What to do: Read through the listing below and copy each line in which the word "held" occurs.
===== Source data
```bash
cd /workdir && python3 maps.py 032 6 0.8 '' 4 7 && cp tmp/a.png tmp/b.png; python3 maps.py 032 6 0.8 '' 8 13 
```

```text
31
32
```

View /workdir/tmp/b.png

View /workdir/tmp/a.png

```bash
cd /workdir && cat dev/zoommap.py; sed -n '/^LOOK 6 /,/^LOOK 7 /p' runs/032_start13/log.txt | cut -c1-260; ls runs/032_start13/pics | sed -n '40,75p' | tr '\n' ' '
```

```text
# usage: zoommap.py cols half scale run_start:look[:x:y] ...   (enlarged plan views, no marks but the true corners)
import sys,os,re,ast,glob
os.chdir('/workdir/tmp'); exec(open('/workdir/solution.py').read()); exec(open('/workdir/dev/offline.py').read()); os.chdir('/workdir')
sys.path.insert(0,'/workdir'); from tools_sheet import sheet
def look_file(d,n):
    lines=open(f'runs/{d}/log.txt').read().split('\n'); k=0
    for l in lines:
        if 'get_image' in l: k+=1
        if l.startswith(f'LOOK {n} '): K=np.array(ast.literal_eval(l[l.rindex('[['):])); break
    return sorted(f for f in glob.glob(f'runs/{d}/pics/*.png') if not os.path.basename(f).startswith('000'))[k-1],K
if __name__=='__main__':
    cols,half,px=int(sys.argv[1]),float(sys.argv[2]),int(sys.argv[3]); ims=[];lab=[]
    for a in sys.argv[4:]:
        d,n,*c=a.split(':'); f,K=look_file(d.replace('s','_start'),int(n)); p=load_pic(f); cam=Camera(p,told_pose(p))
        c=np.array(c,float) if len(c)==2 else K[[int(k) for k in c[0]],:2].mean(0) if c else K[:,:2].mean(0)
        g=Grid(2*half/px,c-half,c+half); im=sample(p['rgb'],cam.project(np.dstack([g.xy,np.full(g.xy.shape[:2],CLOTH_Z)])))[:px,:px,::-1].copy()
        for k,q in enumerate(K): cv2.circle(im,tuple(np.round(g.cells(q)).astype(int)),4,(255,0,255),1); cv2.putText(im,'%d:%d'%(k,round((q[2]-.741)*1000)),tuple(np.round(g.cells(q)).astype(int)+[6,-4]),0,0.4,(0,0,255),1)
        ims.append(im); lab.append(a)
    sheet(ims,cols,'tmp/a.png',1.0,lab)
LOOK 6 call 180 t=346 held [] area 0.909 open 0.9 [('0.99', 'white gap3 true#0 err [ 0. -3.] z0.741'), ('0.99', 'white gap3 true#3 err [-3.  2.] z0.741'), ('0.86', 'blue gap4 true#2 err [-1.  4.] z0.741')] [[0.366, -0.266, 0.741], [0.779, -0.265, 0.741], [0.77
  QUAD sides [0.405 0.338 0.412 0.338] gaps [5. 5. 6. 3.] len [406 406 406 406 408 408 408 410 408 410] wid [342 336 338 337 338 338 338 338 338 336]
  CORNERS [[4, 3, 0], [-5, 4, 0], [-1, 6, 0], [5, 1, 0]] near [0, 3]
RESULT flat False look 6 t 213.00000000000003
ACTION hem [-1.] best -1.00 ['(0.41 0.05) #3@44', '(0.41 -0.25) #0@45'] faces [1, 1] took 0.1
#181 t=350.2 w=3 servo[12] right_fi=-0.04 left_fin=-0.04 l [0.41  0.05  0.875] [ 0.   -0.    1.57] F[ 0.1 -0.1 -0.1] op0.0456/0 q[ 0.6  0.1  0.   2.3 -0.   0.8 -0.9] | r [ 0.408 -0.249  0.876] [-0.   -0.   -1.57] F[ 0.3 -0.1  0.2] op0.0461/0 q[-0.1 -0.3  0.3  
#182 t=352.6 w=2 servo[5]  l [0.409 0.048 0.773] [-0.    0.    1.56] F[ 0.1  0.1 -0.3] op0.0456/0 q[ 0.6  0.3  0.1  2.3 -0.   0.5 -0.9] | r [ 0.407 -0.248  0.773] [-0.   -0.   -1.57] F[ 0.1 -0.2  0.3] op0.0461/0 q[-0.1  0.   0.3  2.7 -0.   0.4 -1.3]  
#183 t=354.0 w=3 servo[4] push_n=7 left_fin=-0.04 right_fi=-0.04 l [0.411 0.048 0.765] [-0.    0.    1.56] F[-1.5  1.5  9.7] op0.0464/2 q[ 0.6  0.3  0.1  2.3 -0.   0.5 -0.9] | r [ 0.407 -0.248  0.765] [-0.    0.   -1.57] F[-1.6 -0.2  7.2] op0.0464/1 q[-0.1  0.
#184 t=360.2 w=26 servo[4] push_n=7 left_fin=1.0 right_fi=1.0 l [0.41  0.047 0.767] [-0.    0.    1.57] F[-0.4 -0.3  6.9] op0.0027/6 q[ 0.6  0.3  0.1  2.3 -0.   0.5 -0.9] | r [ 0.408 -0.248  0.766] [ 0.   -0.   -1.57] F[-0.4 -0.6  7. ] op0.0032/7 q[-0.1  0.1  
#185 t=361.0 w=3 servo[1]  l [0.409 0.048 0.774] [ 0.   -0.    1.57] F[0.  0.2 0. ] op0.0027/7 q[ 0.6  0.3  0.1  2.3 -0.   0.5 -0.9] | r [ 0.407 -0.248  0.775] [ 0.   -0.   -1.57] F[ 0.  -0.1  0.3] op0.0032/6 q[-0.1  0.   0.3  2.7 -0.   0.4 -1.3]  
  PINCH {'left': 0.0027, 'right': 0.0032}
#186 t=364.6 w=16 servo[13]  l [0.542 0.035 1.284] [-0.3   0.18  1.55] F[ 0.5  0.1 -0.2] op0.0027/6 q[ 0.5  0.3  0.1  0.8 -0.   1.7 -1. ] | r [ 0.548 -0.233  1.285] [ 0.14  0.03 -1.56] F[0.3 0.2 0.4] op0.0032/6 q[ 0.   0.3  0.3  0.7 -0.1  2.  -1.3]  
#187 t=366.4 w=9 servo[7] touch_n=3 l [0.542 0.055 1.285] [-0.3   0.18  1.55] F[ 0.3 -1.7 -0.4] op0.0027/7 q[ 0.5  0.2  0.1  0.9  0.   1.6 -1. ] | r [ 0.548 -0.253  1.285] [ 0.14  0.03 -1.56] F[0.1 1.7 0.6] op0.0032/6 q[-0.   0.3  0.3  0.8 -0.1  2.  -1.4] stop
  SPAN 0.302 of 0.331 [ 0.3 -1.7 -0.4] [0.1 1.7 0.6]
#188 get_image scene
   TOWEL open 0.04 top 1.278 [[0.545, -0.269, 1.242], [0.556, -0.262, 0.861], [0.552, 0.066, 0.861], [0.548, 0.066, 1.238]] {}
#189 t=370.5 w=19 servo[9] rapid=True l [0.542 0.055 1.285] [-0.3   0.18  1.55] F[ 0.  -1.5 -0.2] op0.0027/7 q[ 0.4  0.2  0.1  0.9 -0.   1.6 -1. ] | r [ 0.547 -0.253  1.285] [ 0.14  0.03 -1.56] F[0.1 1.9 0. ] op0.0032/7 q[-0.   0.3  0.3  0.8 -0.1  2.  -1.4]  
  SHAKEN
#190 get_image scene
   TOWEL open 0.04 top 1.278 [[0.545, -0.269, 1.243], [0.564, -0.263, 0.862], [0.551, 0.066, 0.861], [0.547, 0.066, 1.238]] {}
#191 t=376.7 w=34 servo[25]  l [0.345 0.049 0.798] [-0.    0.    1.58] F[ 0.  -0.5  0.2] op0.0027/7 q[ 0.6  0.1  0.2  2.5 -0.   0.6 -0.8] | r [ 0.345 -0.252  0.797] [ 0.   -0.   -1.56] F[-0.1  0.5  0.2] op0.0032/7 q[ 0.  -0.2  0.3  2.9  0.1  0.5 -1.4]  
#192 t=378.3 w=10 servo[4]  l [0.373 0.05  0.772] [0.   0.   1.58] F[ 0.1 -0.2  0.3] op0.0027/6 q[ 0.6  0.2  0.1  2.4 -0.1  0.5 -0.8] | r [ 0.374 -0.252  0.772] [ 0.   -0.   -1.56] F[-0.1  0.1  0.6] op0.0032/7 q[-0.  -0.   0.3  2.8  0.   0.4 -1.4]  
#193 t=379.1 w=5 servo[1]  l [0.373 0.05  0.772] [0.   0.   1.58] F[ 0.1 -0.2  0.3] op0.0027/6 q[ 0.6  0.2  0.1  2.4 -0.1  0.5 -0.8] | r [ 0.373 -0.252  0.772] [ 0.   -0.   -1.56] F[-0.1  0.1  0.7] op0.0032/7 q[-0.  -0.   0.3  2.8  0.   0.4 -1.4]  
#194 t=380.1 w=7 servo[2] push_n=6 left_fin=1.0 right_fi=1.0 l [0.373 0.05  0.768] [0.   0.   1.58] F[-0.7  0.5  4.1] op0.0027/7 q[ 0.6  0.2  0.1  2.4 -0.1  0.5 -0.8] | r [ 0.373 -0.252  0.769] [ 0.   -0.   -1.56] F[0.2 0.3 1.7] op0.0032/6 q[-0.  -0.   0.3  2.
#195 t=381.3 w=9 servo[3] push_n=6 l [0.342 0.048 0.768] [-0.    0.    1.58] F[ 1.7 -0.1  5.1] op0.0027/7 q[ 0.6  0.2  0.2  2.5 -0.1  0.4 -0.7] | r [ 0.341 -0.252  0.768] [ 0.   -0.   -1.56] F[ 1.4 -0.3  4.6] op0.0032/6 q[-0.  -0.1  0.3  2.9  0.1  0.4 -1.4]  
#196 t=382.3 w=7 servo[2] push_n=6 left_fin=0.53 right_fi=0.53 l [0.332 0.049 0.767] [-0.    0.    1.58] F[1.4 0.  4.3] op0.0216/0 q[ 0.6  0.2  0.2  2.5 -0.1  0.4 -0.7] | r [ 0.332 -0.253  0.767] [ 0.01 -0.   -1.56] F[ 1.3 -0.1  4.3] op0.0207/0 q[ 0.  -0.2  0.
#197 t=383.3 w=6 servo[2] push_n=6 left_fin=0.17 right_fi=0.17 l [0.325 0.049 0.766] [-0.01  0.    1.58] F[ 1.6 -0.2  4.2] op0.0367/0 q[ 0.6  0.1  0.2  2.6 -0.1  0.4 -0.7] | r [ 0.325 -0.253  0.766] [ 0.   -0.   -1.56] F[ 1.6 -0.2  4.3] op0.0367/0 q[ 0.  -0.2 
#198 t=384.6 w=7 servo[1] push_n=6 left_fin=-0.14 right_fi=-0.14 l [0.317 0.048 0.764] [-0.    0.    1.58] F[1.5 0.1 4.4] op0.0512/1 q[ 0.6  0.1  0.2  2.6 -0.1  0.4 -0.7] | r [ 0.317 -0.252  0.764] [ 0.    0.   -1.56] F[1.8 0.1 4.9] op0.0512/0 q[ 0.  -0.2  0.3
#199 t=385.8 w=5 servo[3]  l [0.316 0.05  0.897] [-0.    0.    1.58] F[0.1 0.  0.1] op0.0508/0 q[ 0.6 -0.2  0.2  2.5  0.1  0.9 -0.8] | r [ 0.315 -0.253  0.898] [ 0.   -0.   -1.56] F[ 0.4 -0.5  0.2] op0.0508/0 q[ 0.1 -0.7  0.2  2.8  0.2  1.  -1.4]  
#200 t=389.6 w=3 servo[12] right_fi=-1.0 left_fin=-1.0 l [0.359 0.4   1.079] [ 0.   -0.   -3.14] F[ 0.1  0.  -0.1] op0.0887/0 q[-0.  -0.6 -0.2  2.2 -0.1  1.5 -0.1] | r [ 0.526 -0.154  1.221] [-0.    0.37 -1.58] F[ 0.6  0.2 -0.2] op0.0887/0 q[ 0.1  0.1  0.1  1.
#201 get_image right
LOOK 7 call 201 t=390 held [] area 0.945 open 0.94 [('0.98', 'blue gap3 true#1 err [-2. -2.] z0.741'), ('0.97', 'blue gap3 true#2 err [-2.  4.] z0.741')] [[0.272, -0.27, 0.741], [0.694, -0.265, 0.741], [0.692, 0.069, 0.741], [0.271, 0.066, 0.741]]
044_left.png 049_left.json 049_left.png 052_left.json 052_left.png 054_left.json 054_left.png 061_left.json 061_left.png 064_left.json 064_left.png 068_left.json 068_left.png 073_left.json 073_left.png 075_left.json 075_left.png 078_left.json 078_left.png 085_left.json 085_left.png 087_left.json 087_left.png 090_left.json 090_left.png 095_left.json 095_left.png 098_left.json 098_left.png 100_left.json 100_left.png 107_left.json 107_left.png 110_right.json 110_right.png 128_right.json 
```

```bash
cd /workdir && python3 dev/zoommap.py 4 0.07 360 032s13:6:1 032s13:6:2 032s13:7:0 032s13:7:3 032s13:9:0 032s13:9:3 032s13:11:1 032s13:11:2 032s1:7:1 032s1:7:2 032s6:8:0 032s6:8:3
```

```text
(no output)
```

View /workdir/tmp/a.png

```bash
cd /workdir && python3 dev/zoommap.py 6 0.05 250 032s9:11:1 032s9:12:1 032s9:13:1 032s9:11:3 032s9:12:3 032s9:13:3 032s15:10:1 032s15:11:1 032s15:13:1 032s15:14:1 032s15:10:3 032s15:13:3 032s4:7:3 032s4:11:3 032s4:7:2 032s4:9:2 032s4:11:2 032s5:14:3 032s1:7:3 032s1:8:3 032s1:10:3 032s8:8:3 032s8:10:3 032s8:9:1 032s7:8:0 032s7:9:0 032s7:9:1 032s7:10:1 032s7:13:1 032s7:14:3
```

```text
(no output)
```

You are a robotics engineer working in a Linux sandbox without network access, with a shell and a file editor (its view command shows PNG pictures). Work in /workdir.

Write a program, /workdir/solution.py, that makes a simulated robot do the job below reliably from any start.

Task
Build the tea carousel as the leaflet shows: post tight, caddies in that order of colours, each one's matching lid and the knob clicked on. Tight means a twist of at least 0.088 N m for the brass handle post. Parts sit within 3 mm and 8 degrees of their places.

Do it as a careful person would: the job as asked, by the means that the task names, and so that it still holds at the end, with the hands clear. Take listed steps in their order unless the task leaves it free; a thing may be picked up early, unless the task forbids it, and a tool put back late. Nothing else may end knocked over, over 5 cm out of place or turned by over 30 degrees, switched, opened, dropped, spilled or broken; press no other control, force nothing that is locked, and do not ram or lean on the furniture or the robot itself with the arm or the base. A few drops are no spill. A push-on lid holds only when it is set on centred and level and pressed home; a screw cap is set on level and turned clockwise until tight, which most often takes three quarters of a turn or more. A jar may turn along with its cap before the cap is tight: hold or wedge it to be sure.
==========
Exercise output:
LOOK 6 call 180 t=346 held [] area 0.909 open 0.9 [('0.99', 'white gap3 true#0 err [ 0. -3.] z0.741'), ('0.99', 'white gap3 true#3 err [-3.  2.] z0.741'), ('0.86', 'blue gap4 true#2 err [-1.  4.] z0.741')] [[0.366, -0.266, 0.741], [0.779, -0.265, 0.741], [0.77
LOOK 7 call 201 t=390 held [] area 0.945 open 0.94 [('0.98', 'blue gap3 true#1 err [-2. -2.] z0.741'), ('0.97', 'blue gap3 true#2 err [-2.  4.] z0.741')] [[0.272, -0.27, 0.741], [0.694, -0.265, 0.741], [0.692, 0.069, 0.741], [0.271, 0.066, 0.741]]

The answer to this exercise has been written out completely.